1945年に天皇制という「国体」は史上最大の危機に瀕した。そしてそれを形式だけ存続させたのはアメリカだった。アメリカのもとで戦後の「革命」は進められたので、それ以後現在まで、アメリカが天皇の位置に座っていることを、日本人は無意識に、あるいは居心地悪いが仕方なく、認めているということになる。


B.高齢者の自殺
 ぼくも十分高齢者になっているので、自殺する高齢者の心境がわかる、とはいえない。同じ時代を生きてきたとはいえ、人の生きる条件や個人としての意識、体力、そして人間関係は一人ひとり、みな違うからだ。自殺という行為も、その中身はみんな違うはずだ。ただ、放置してよいはずはない。

「健康まっぷ 「社会的孤立」がリスク高める 「共食」推進 つながる育む
 家族やご近所、友人など他社との接触がほとんどない「社会的孤立」は、健康をむしばむ要因となる。高齢者では、他者とのつながりの乏しさが自殺のリスクを高めるという研究結果を、斉藤雅茂日本福祉大教授らのチームが発表した。

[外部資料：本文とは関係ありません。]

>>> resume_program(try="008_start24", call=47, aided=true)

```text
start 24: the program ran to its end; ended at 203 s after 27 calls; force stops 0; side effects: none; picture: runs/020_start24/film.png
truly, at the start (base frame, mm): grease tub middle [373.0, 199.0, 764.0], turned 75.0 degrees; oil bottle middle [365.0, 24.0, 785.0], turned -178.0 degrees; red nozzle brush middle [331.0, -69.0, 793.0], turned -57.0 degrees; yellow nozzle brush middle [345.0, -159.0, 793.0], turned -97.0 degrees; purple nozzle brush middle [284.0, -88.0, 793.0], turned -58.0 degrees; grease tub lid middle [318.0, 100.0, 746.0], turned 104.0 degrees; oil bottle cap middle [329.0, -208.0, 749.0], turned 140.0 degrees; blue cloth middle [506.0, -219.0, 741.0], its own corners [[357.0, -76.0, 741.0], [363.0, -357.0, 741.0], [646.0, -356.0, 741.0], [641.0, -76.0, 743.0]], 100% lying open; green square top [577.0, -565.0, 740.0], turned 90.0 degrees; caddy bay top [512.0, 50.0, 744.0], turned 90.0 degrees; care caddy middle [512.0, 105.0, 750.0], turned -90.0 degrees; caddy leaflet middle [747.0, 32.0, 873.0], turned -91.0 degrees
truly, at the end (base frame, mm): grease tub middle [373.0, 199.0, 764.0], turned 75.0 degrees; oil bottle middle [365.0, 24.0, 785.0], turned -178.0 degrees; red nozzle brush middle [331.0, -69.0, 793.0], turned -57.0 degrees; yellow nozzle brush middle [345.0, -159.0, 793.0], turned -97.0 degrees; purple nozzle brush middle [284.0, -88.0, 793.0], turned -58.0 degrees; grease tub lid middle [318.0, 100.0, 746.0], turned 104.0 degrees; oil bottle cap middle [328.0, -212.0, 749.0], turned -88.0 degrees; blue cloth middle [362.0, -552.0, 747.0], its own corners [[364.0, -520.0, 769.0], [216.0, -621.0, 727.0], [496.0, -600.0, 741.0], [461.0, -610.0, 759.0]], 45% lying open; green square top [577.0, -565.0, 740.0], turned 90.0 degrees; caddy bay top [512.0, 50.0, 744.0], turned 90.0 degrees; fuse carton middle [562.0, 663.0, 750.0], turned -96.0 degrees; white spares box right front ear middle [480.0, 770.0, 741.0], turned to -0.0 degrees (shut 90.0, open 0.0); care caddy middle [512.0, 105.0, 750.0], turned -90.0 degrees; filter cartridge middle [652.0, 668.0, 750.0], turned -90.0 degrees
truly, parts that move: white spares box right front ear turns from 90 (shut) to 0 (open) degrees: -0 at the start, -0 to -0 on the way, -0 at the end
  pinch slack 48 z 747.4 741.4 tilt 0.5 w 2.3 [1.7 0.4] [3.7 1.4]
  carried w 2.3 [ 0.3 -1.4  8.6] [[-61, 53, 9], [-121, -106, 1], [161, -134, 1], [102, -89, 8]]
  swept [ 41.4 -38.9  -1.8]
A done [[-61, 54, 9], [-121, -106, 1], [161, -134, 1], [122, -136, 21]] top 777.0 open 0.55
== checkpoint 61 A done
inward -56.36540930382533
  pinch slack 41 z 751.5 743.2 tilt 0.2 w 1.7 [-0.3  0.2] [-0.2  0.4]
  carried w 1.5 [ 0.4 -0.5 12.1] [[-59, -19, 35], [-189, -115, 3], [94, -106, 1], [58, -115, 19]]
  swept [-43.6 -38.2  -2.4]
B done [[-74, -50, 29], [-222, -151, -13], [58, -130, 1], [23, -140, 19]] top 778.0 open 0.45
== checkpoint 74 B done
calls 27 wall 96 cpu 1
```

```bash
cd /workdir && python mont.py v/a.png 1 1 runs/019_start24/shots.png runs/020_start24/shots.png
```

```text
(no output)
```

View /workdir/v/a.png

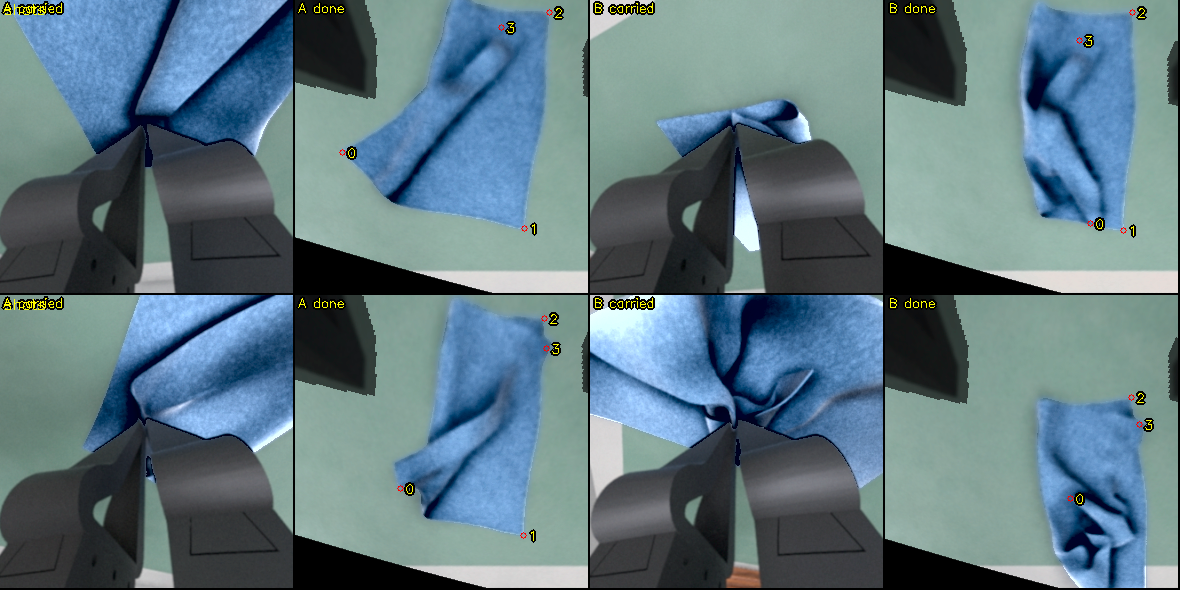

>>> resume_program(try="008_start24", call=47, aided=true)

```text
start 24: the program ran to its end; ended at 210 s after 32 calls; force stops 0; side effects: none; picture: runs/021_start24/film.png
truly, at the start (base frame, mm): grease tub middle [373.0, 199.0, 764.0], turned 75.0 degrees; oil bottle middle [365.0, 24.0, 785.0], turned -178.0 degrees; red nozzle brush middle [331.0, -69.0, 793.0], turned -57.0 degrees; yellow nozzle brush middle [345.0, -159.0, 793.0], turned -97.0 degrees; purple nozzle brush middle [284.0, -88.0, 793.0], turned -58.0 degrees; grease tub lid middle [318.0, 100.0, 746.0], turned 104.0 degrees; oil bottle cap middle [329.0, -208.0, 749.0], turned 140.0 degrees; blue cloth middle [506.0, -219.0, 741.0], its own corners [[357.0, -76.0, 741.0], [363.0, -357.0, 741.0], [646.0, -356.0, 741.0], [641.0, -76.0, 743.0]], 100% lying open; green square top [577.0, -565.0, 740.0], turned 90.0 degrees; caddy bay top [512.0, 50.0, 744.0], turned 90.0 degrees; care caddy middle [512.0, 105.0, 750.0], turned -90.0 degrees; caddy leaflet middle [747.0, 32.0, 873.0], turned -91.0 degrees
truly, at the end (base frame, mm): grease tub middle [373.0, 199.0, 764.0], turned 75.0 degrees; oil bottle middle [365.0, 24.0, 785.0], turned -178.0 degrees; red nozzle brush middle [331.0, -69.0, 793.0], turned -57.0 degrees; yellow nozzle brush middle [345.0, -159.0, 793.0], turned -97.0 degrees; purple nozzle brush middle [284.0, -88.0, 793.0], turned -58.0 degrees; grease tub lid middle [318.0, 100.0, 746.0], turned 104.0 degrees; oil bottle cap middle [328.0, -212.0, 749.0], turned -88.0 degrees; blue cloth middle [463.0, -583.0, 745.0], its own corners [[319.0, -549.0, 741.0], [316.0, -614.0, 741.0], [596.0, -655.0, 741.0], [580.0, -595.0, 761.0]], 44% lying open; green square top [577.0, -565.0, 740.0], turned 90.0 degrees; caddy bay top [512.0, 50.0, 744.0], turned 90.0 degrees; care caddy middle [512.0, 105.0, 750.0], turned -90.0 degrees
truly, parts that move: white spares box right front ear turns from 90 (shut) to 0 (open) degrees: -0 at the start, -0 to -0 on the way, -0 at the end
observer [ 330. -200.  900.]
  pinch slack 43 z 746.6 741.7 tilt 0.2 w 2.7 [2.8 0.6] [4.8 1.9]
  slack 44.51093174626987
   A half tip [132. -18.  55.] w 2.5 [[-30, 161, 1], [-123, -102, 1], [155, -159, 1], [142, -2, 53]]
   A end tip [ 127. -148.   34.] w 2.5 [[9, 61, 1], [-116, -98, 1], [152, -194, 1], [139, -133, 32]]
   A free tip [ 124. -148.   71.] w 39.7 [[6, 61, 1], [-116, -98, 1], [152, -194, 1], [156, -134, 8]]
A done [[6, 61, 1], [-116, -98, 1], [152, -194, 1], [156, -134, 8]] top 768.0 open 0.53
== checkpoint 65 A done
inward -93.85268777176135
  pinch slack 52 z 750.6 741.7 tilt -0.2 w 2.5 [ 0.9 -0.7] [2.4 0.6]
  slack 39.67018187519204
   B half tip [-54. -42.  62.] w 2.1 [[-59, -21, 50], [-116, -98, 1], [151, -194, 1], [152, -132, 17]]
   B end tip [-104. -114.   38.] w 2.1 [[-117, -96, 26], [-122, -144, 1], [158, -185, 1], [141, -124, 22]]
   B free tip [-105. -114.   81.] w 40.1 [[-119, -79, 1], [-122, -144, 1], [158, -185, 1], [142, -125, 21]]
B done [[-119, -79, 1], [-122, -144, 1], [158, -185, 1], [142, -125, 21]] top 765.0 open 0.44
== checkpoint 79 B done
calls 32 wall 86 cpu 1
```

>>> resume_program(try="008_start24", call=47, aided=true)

 チームは2010~11年、愛知県など6道県の12自治体に住む、要介護認定を受けていない高齢者計約4万6千人を対象に「社会とのつながり」を調査。対象者のうち55人がその後、17年までに自殺しており、社会的孤立との関連を分析した。
 すると「心配事や愚痴を聞いたり話したりする相手がいない」「病気で数日間寝込んだとき、看病や世話をしてくれる人がいない」「ボランティアなど社会的活動に参加していない」といった状況が自殺のリスクを高めるとの結果が得られた。

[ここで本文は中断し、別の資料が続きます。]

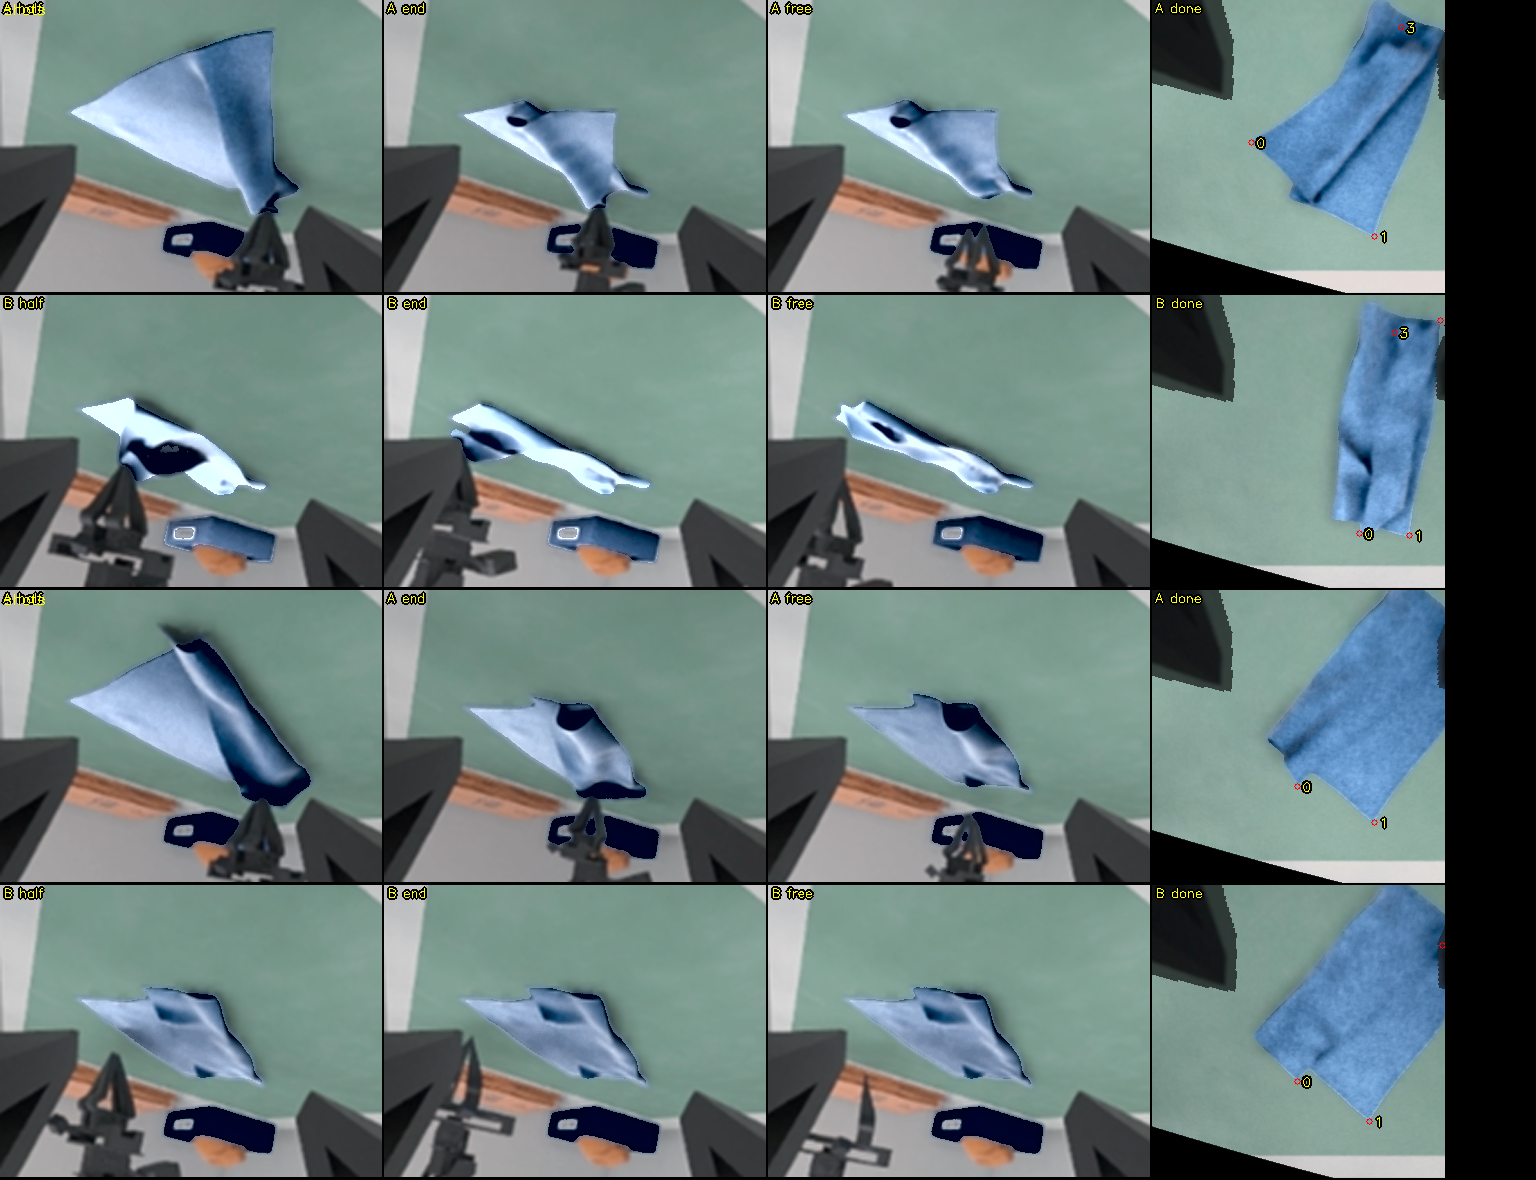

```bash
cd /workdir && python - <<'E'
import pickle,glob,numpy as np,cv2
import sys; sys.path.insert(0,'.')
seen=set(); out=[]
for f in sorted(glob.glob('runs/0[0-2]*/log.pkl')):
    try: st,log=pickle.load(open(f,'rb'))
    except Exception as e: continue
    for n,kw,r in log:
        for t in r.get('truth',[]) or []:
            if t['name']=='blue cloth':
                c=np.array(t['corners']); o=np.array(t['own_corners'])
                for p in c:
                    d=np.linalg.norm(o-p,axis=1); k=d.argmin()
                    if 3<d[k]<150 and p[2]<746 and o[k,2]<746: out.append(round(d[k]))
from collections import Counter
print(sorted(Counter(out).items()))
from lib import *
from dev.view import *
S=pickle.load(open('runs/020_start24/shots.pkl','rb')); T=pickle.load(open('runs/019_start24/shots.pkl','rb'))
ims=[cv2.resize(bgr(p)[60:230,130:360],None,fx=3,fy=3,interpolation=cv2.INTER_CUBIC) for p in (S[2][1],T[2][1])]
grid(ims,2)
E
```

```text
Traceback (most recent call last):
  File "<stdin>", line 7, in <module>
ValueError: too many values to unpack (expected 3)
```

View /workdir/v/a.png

 特に、食事を1人で取る「孤食」の状態にある人は、そうでない人に比べ自殺のリスクが2・8倍も高かった。日本全体で見ると、孤食が1年間に約1800人の高齢者の自殺に関連している可能性があるという。
 4月に始まった政府の健康づくり計画「健康日本21(第3次)」は、誰かと食事を共にする「共食」の推進を掲げる。愛知県豊田市ではボランティアが高齢者宅に昼食を配達し一緒に食べる取り組みが進められている。
 斉藤さんは「今回の結果は、共食など他者とのつながりを育める取り組みが自殺対策にも有効であることを示唆している」と話す。」東京新聞2024年6月19日夕刊2面。

 「孤独死」は今日もどこかで起きているのだろう。ぼくは、少なくとも孤独を感じる境遇にはない。ほとんど一日、家にいて誰とも会わない日は多いけれども、やりたいことはまだたくさんあり、人とのかかわりが消えているわけではないからだ。これは、健康とともにきわめて恵まれているのかもしれない。